Arizona's recently struck down law involves a couple of steps. First, eligibility for funds requires that candidates collect a required number of $5 contributions, depending upon the office sought, and accept certain campaign restrictions and obligations. Candidates seeking public funding must also agree to expend no more than $500 of personal funds on their race. Candidates then receive a public funds allotment based upon the particular race.

Candidates then become eligible for "matching" or "equalization" funds. Such additional funding is triggered by expenditures by privately funded opponents and/or independent expenditure committees that expend sums in excess of the allotment amount. For each dollar expended by the privately-funded candidate or an independent expenditure supporting the privately-funded candidate, the "public-funded" opponent would receive almost an identical amount of public funds up to two-times the original allotment amount (i.e., potential total public funding equal to the original allotment times three).
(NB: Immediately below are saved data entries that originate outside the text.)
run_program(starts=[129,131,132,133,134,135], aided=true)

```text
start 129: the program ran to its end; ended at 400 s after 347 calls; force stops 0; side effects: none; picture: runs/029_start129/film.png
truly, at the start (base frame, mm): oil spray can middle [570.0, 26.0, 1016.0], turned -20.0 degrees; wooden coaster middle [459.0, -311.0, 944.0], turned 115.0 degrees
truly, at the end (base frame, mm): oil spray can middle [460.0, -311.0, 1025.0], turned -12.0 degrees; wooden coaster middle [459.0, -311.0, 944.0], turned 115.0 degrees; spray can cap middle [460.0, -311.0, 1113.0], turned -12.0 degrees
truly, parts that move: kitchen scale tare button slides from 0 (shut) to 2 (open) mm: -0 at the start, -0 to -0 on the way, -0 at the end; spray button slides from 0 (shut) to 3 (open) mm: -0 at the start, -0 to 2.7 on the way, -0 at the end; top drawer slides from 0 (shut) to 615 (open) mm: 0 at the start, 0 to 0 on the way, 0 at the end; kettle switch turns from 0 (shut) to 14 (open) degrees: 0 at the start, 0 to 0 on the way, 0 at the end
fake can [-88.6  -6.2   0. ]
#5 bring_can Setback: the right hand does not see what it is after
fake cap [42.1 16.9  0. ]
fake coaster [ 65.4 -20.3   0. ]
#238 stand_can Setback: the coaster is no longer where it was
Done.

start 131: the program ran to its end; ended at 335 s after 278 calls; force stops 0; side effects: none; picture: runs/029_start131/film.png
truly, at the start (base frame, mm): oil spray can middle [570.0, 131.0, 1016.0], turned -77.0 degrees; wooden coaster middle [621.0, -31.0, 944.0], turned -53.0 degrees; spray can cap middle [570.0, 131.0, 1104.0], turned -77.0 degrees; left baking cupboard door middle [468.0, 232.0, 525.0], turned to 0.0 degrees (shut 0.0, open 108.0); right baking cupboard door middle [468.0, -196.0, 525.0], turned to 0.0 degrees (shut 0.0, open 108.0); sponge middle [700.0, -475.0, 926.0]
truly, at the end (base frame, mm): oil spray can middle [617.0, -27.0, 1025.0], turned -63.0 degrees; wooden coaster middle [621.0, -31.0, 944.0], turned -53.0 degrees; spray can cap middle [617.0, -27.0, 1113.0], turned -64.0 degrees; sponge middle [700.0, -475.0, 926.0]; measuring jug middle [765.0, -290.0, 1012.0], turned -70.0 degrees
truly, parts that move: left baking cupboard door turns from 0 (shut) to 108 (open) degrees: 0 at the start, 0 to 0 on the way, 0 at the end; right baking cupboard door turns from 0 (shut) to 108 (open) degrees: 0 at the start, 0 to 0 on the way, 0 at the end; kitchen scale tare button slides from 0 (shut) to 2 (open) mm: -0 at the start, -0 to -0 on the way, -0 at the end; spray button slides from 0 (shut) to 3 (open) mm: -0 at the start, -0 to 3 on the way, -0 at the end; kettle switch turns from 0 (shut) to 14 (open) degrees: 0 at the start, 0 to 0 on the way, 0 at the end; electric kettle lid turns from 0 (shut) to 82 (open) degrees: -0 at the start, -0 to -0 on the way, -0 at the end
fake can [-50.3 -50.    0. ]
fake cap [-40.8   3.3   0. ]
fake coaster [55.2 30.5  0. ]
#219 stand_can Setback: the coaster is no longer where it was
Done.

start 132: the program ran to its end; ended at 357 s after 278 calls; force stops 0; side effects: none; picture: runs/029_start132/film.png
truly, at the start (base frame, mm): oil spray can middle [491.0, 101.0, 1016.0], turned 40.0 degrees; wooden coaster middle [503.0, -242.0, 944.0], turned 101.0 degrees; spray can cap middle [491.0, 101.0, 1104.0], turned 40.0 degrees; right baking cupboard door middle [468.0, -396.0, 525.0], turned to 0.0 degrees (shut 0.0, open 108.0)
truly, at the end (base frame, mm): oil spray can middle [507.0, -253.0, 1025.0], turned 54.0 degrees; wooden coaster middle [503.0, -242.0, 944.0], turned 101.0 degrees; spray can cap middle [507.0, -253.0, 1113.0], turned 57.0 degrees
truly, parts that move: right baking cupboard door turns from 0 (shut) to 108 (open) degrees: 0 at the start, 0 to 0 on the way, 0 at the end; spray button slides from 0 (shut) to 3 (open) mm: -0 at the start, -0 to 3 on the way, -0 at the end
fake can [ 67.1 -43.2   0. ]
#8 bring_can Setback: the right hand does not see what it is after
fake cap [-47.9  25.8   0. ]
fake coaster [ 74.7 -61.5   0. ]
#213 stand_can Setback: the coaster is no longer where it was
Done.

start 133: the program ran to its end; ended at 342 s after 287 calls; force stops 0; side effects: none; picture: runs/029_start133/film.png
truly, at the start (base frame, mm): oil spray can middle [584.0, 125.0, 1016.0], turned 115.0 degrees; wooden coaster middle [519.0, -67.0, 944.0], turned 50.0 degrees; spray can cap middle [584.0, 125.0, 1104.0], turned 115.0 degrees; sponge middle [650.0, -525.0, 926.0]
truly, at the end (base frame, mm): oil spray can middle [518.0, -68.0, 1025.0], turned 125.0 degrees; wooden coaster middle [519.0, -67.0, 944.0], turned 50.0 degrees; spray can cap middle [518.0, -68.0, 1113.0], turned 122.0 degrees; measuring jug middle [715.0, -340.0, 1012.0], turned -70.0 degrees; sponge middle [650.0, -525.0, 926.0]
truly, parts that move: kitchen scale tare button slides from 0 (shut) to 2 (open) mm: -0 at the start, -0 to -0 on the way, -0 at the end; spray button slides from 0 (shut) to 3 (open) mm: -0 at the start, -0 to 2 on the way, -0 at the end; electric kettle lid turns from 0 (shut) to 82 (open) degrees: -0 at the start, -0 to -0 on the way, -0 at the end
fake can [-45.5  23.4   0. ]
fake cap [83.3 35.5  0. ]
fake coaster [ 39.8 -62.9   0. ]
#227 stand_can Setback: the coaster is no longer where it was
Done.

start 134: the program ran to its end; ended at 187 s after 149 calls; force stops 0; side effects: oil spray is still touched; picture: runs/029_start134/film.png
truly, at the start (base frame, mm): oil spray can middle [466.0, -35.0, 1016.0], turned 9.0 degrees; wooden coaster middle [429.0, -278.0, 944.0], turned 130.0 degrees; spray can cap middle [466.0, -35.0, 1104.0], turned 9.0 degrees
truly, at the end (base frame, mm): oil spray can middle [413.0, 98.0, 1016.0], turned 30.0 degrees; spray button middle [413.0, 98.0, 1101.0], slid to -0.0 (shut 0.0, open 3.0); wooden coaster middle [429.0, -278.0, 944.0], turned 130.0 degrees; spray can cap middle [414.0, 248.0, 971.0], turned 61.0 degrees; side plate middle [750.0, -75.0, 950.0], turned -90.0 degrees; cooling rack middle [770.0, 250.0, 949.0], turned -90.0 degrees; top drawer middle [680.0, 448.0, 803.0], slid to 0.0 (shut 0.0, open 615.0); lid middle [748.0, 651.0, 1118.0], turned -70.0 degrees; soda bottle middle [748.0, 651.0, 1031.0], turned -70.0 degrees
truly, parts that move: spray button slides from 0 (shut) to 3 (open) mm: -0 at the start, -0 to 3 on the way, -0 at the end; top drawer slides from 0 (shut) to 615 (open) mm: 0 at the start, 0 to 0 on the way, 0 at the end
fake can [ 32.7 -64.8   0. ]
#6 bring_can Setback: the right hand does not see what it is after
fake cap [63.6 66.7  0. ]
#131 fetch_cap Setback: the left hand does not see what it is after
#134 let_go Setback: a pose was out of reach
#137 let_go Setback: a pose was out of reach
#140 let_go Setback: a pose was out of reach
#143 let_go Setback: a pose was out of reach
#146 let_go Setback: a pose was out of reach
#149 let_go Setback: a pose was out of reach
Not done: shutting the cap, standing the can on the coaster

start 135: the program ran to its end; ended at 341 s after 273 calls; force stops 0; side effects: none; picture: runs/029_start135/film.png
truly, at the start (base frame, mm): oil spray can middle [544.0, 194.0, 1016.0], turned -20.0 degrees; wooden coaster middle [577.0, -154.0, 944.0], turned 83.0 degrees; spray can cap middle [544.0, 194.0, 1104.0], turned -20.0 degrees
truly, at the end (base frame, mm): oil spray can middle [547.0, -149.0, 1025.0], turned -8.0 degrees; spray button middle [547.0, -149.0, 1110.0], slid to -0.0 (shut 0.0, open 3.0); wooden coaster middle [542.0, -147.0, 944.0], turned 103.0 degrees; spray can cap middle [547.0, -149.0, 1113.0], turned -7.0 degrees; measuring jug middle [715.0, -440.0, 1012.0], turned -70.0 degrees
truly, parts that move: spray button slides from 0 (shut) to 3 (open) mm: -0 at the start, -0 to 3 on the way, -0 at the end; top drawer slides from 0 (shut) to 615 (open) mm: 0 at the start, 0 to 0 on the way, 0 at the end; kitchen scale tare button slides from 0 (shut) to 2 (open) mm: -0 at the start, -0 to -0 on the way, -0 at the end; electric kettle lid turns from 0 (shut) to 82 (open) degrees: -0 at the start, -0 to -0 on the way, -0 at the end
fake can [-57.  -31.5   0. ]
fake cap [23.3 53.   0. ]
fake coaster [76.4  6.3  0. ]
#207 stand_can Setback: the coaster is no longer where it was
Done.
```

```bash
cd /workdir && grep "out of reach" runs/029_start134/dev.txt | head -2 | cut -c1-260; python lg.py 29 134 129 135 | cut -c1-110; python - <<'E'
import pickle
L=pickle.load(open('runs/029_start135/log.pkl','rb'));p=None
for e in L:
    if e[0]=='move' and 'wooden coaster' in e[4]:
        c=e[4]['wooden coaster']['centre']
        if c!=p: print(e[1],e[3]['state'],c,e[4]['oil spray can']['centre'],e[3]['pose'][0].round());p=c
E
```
The Court (in a 5-4 decision) struck down the law because the "matching" funds provision burdened the political speech of privately-funded candidates and the independent expenditure committees supporting them. The Court opined that the "matching" fund provision provided a significant disincentive for private expenditures above the allotment amount, thus chilling protected speech. Said the Court: "Arizona's program gives money to a candidate in direct response to the campaign speech of an opposing candidate or an independent group. It does this when the opposing candidate has chosen not to accept public financing, and has engaged in political speech above a level set by the State. . . . Arizona's matching funds provisions substantially burdens the speech of privately financed candidates and independent expenditure groups without serving a compelling state interest."

This isn't the language of fine tuning. Like it did in the Citizens United case, the Court struck down the Arizona public financing law in rather broad, definitive terms. It's safe to say that campaign finance laws are now subject to real First Amendment scrutiny, and the Court has moved the First Amendment bar to further protect political speech against "reformist" regulation.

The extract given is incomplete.